Carbon quantum dots capped with metal ions for efficient optoelectronic applications

Abstract

Fluorescent carbon dots (C-dots) with high optical properties and biocompatibility have great potential for various types of optoelectronic applications. Although many approaches have been used for producing high-quality C-dots, it is still a challenge to produce high-quality C-dots with required properties via a simple and efficient approach. In this work, by controlling the addition of different types of divalent (e.g. Mn and Sr) or trivalent (e.g. Al, Ga and In) metal ions, we synthesized fluorescent C-dots with single or double emissions with quantum yield (QY) as high as 61% using a simple heating approach. Transient fluorescence spectroscopy and transient absorption spectroscopy reveal that the double emission and an excitation-dependent photoluminescence behavior of trivalent ion-capped C-dots originate from the existence of multiple energy levels.
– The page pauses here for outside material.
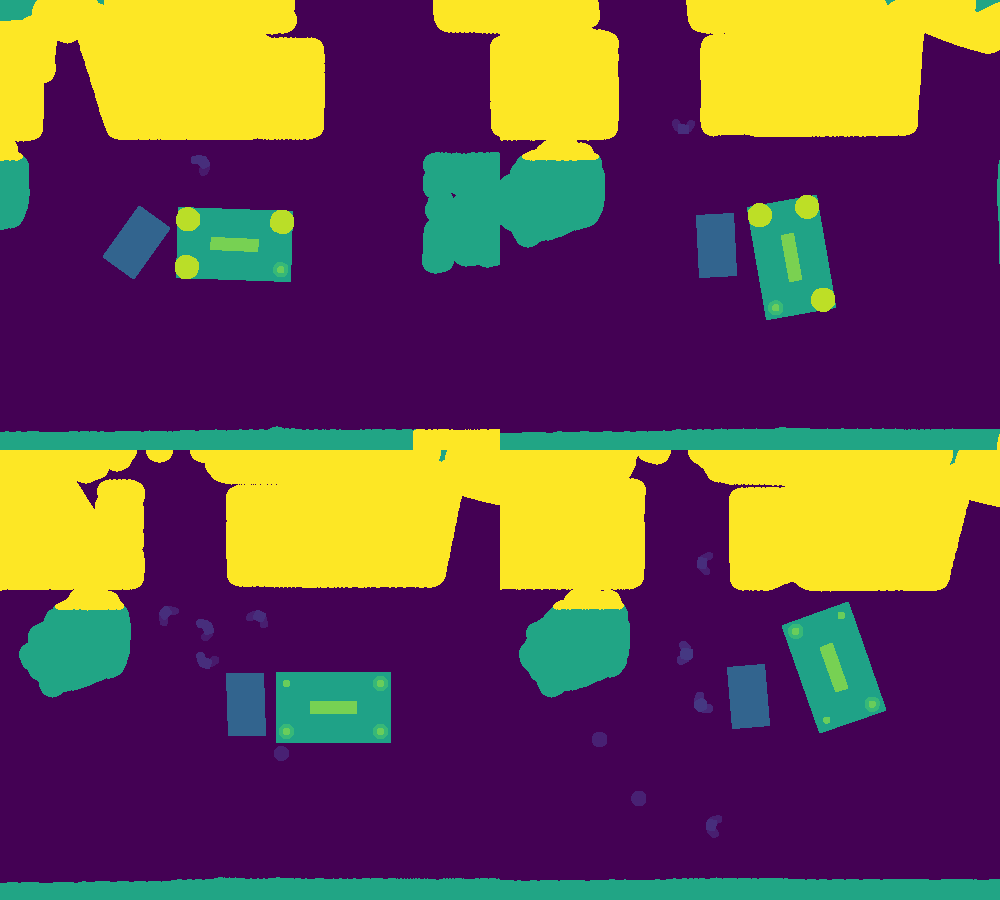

Based on these optical properties, the as-prepared C-dots can be effectively used as building blocks for fabricating various types of optoelectronic devices. A single emission Mn-C-dot based large-area luminescent solar concentrator (LSC) (225 cm²) achieved a power conversion efficiency (PCE) of 1.3% under natural sunlight (50 mA cm⁻²); double emission Al–C-dots showed excitation wavelength dependent fluorescent codes, showing great potential for application in developing anti-counterfeiting codes; and magnetic tests showed that Mn-capped C-dots are superparamagnetic and this may be useful for magnetically driven fluorescence imaging in biomedical applications. This study offers an eco-friendly and efficient approach for producing large-scale high-quality C-dots, demonstrating great potential for optical and electrical applications.